Melancholic and light-hearted
Autumn is a melancholic season, and Pym’s novel is melancholic in tone but also, in its way, light-hearted and light-handed. Her four characters, survivors of the unmentioned Depression and World War II, are resolute and self-contained, pensively taking each day as it comes.
Nowhere does Pym indicate that any of the four has had an easy time of life. And the sense pervades the novel that aging with its reminders of death’s approach is, for these four, another rough patch to undergo.
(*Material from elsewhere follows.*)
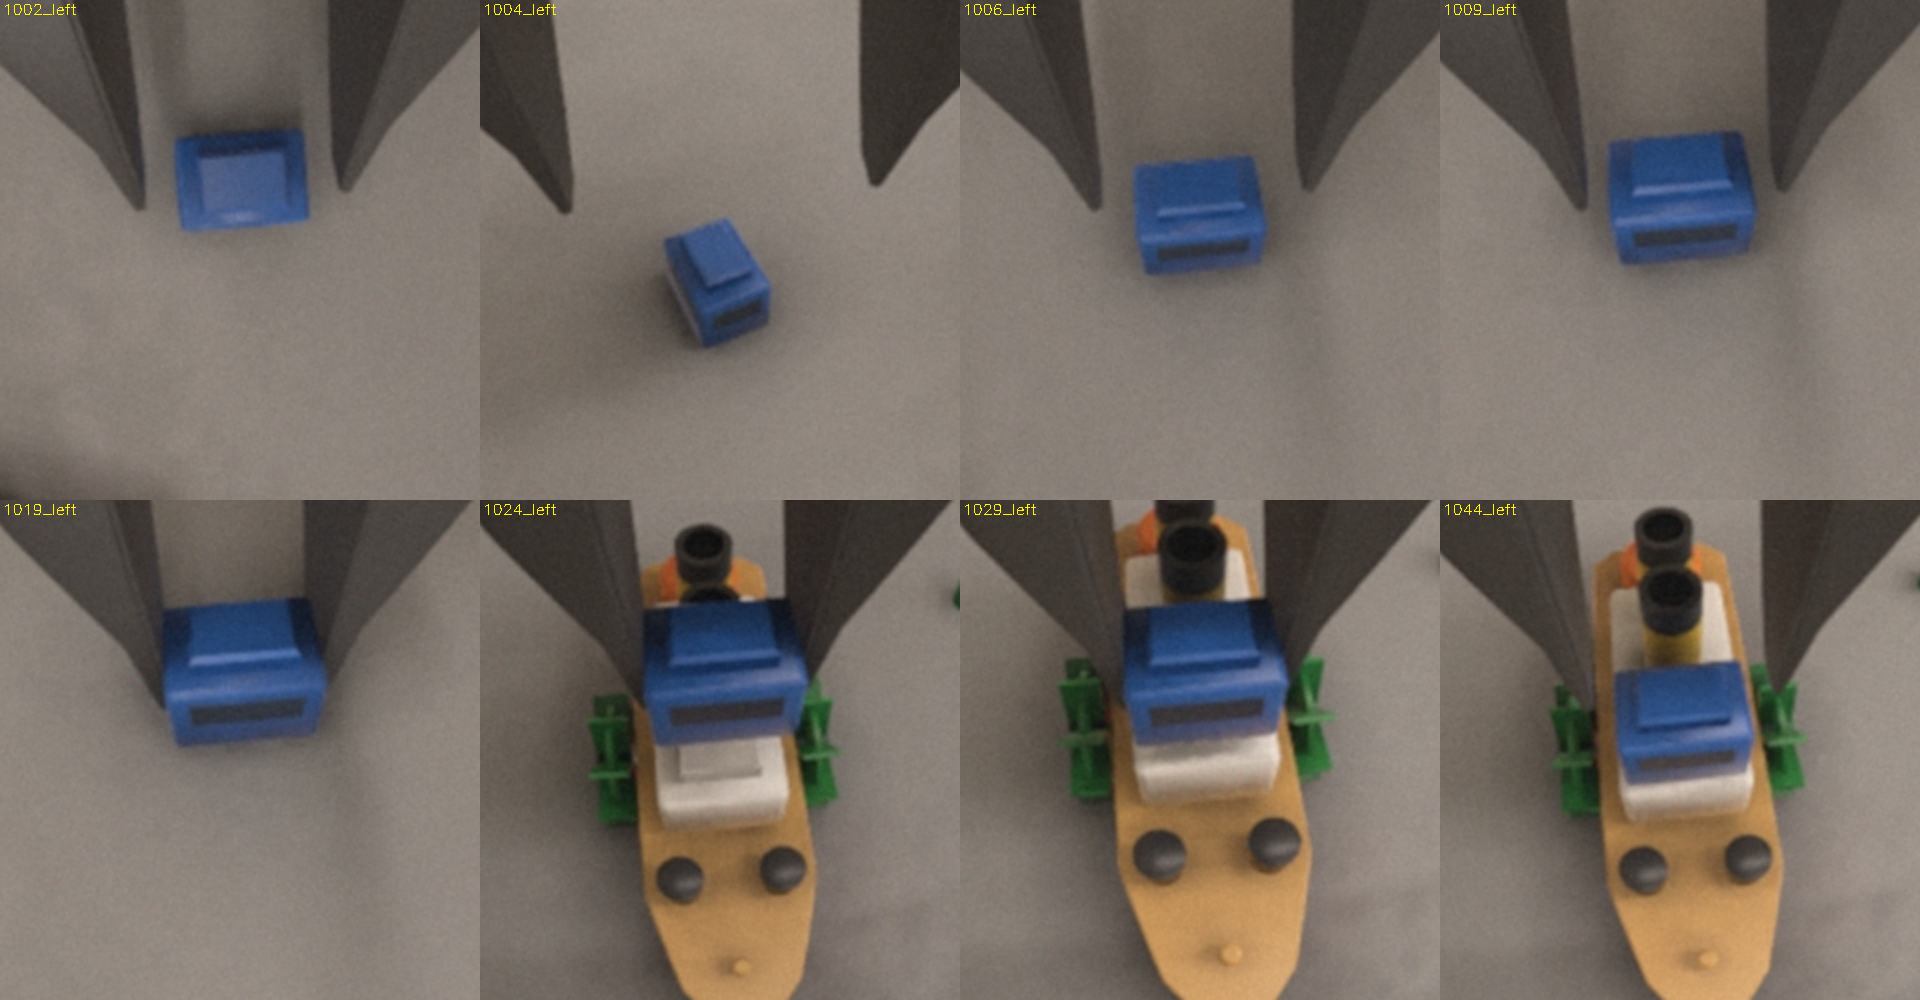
This, too, is an affectionate novel. There are 21st century novels that are built around people whom the author seems to despise. Not here. Pym feels for these two men and two women with all their quirks, clogs, routines and reveries.
“Did you think…?”
Consider Marcia who, with her knotty nature, is perhaps the least attractive of the four. (Again, truth be told, none of these people would be considered very attractive. Pym isn’t writing a modern romance.)
She’s had an operation, and, so, the local community organization sends “a young woman, swinging a bunch of car keys in her hand,” to check on her. Reluctantly, Marcia opens her door, and the reader experiences the visit from her point of view.
“Ah, Miss Ivory, isn’t it? I’m Janice Brabner.”
She had a rather pink, open face. Young women nowadays didn’t seem to bother much with make-up and even Marcia could see that some would have been improved by it.
“Some of us at the Centre have been worrying about the lonely ones.”
Could she really have prepared that sentence, for this is what came out. Marcia gave her no encouragement.
“I mean the people who live alone.”
“Did you think I might be found dead? Was that the idea?”
In this way, Pym pokes gentle fun at the neighborhood do-gooder. Marcia, though, the reader has figured out by now, is more barbed in her humor, a grouch with leverage.
“She had coped”
A third of the way through the novel, Letty moves from one bed-sitter — where the new owner is a joyous Nigerian pastor who holds loud services — to another in the home of a woman over 80.
It is a change in a life, like that of the other three, that is crimped and stalled by inertia.
Later, as she lay in bed, unable to sleep on her first night in a strange bed that would soon become as familiar as her own body, she realized that she had taken action, she had made the move, she had coped.
Quartet in Autumn is very much about coping. It’s about coping in a messy way, the way that most of us cope with life — with indecision, with stabs in the dark and with more than a little confusion.
It is also about the thin but strong bonds that unite people in ways that aren’t always recognized, bonds of little-realized significance, bonds of what might easily — and rightly — be called love.
Halfway through the novel, the four are meeting for the first time for lunch:
Edwin, who was not particularly observant, did realize that [Marcia] was wearing an odd assortment of garments but did not think she looked much different from usual.
Norman thought, poor old girl, obviously going round the bend.
Letty, as a clothes-conscious woman, was appalled — that anyone could get to the stage of caring so little about her appearance, of not even noticing how she looked, made her profoundly uneasy and almost conscience-stricken, as if she ought to have done something…
I’m pretty sure that nowhere in Quartet in Autumn does any one of the four refer to any of the others as a friend.
Yet, in the curious alchemy of human nature, they are friends. And they do what friends do.
And they feel for each other as friends, as fellow travelers in the long haul that is called life.